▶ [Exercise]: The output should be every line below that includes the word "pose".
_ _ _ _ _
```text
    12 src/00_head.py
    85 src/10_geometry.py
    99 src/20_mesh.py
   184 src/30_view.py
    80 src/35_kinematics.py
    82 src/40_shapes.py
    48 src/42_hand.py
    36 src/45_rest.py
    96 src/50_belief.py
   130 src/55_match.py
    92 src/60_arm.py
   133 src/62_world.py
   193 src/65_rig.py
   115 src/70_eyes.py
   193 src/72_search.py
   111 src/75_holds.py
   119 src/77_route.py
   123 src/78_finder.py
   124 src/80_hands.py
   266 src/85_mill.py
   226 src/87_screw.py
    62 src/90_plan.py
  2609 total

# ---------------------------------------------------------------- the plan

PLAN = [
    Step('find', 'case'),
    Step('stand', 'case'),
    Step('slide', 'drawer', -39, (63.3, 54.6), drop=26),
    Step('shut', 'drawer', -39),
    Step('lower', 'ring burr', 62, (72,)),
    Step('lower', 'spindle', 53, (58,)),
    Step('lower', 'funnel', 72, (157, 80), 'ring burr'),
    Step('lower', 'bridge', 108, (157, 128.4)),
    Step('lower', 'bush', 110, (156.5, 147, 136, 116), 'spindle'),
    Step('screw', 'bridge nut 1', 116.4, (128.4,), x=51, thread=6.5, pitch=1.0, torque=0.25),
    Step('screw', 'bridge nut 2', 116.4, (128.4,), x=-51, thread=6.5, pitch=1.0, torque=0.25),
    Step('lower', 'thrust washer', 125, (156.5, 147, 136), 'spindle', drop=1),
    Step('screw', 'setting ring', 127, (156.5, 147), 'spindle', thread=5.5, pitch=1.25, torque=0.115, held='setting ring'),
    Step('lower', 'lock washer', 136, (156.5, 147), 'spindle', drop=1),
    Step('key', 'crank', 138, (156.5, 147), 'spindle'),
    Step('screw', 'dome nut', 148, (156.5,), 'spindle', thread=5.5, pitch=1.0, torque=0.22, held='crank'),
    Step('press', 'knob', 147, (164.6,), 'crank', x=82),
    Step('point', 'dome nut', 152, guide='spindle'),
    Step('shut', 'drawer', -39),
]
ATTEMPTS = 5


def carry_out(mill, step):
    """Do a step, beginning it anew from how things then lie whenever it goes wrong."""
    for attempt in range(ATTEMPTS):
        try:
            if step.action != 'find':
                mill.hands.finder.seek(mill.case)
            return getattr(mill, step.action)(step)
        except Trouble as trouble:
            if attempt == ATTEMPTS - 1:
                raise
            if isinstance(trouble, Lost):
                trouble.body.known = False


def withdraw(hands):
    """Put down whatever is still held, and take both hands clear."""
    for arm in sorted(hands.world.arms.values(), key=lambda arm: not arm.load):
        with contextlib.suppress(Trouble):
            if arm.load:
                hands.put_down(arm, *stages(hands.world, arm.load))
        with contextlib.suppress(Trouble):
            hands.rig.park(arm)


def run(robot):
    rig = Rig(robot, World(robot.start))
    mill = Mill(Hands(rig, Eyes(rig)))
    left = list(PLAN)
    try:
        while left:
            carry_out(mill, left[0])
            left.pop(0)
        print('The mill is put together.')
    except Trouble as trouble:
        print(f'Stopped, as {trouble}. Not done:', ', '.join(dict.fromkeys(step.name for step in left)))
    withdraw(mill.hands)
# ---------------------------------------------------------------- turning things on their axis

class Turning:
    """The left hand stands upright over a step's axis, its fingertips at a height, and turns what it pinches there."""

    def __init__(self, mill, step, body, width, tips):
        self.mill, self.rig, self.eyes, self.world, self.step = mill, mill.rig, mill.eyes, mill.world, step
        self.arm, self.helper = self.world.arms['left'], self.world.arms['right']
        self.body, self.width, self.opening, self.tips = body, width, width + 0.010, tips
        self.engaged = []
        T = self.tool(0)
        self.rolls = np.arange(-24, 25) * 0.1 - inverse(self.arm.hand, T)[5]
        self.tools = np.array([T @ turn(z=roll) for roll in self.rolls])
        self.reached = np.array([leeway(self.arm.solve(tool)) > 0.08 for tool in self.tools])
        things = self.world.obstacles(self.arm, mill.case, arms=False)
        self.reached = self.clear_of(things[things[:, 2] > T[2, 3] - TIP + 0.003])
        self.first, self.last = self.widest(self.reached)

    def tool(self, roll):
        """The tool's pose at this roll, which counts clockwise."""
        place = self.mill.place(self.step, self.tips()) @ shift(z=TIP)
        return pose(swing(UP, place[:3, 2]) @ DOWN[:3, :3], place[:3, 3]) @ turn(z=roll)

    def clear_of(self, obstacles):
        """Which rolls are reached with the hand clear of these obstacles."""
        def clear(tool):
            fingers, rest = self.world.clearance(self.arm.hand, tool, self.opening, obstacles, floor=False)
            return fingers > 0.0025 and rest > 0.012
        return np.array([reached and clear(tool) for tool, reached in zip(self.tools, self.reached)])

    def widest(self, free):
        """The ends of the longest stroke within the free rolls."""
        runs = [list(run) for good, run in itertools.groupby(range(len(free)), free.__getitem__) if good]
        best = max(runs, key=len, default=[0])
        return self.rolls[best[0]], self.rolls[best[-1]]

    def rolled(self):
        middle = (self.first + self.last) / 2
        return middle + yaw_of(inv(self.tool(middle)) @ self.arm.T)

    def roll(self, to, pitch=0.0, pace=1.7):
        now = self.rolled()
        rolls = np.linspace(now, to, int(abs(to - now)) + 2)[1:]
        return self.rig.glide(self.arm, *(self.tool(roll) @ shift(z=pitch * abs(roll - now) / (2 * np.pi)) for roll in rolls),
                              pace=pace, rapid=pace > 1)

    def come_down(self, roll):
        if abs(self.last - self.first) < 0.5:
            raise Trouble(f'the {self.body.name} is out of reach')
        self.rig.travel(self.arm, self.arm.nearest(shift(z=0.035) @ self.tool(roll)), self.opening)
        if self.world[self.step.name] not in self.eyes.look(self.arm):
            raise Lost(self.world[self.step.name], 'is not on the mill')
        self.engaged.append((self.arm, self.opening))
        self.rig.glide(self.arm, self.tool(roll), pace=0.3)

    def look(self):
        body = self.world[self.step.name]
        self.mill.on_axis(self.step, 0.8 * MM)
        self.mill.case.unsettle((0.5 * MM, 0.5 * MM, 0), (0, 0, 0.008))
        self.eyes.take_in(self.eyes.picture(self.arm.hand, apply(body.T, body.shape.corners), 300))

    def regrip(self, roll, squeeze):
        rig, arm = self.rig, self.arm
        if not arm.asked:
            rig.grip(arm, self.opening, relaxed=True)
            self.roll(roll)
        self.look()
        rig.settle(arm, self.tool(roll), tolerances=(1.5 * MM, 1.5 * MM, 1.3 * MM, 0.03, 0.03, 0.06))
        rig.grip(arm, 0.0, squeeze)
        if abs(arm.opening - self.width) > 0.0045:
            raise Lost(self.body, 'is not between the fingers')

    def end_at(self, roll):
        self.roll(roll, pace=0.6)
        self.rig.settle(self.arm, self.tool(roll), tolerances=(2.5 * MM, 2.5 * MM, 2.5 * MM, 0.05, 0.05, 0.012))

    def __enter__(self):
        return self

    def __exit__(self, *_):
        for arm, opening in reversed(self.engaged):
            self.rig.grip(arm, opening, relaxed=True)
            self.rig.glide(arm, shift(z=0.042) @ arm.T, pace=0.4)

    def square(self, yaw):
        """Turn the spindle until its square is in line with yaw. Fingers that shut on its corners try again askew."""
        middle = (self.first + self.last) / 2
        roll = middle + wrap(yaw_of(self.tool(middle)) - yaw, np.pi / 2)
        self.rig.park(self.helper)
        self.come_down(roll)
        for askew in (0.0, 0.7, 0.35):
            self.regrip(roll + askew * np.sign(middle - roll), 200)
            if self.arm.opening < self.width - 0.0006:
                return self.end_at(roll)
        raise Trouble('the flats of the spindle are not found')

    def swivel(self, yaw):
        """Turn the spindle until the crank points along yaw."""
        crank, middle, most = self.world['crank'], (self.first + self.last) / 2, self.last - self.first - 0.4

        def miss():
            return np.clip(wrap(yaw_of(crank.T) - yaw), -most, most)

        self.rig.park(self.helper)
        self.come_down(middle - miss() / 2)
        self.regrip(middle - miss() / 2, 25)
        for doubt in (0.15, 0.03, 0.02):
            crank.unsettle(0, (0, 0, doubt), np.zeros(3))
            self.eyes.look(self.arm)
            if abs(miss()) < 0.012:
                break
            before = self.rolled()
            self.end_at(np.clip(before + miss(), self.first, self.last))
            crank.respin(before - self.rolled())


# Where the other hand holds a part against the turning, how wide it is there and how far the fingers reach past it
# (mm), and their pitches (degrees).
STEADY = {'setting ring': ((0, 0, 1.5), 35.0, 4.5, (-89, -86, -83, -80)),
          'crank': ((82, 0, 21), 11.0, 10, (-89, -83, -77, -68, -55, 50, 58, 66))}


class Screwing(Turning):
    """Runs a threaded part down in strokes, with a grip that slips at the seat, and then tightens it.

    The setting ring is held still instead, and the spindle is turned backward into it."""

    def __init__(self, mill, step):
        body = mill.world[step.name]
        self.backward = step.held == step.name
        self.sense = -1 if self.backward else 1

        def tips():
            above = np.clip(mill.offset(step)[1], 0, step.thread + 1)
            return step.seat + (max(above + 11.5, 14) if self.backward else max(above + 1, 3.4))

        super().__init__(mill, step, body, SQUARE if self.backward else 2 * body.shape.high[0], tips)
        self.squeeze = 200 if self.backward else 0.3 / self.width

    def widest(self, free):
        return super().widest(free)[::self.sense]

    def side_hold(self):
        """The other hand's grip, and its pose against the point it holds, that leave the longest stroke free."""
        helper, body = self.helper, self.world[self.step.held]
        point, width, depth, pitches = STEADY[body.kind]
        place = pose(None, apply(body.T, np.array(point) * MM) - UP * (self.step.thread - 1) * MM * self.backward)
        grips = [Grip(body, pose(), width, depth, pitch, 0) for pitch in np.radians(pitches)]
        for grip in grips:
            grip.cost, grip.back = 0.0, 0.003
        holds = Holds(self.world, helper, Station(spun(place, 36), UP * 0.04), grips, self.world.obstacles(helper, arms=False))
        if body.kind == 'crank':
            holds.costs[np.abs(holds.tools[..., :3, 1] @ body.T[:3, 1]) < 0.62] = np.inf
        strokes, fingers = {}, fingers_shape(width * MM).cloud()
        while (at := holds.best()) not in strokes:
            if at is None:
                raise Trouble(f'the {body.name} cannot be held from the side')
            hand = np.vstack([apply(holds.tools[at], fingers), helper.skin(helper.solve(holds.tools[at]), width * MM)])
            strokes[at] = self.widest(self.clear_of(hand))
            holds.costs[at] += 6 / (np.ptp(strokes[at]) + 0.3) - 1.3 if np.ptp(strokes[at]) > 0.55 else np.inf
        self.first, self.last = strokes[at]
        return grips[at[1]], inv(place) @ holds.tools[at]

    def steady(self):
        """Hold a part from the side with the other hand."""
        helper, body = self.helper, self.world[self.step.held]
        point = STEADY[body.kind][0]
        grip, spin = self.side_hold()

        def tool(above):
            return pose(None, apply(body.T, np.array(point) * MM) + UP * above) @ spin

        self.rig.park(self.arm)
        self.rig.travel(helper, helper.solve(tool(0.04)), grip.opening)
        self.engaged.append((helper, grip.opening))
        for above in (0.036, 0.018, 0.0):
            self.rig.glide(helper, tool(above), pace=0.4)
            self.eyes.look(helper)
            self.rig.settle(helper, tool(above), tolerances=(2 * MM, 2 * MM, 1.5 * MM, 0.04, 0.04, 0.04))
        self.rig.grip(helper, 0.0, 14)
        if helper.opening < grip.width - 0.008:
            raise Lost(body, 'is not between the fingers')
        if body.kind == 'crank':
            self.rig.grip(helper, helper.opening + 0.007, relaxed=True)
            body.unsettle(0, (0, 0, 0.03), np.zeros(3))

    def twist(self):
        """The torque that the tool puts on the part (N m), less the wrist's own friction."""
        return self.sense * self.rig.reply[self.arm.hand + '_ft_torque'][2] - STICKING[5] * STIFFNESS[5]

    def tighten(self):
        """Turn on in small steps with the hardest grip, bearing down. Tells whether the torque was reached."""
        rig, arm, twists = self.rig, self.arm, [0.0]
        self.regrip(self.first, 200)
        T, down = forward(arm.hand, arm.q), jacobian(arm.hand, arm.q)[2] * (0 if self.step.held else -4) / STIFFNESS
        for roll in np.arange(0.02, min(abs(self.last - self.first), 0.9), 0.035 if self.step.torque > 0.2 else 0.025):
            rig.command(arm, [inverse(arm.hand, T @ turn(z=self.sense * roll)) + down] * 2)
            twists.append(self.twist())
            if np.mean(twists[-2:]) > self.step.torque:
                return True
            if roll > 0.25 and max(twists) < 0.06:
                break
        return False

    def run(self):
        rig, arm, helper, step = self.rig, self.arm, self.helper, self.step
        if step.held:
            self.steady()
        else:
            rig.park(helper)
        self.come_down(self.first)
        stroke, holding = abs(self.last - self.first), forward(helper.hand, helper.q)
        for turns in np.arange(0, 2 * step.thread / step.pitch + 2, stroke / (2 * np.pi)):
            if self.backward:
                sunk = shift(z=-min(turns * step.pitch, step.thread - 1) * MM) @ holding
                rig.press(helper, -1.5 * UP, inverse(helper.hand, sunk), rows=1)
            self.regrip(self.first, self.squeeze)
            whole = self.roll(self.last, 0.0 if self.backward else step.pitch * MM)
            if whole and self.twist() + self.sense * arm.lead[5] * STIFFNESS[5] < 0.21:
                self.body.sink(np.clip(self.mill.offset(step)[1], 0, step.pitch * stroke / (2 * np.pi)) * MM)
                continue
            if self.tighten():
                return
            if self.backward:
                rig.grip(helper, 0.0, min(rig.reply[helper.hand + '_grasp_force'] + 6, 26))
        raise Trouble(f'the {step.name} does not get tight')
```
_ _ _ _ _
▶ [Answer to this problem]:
        """The tool's pose at this roll, which counts clockwise."""
        return pose(swing(UP, place[:3, 2]) @ DOWN[:3, :3], place[:3, 3]) @ turn(z=roll)
        """The other hand's grip, and its pose against the point it holds, that leave the longest stroke free."""
        place = pose(None, apply(body.T, np.array(point) * MM) - UP * (self.step.thread - 1) * MM * self.backward)
        grips = [Grip(body, pose(), width, depth, pitch, 0) for pitch in np.radians(pitches)]
            return pose(None, apply(body.T, np.array(point) * MM) + UP * above) @ spin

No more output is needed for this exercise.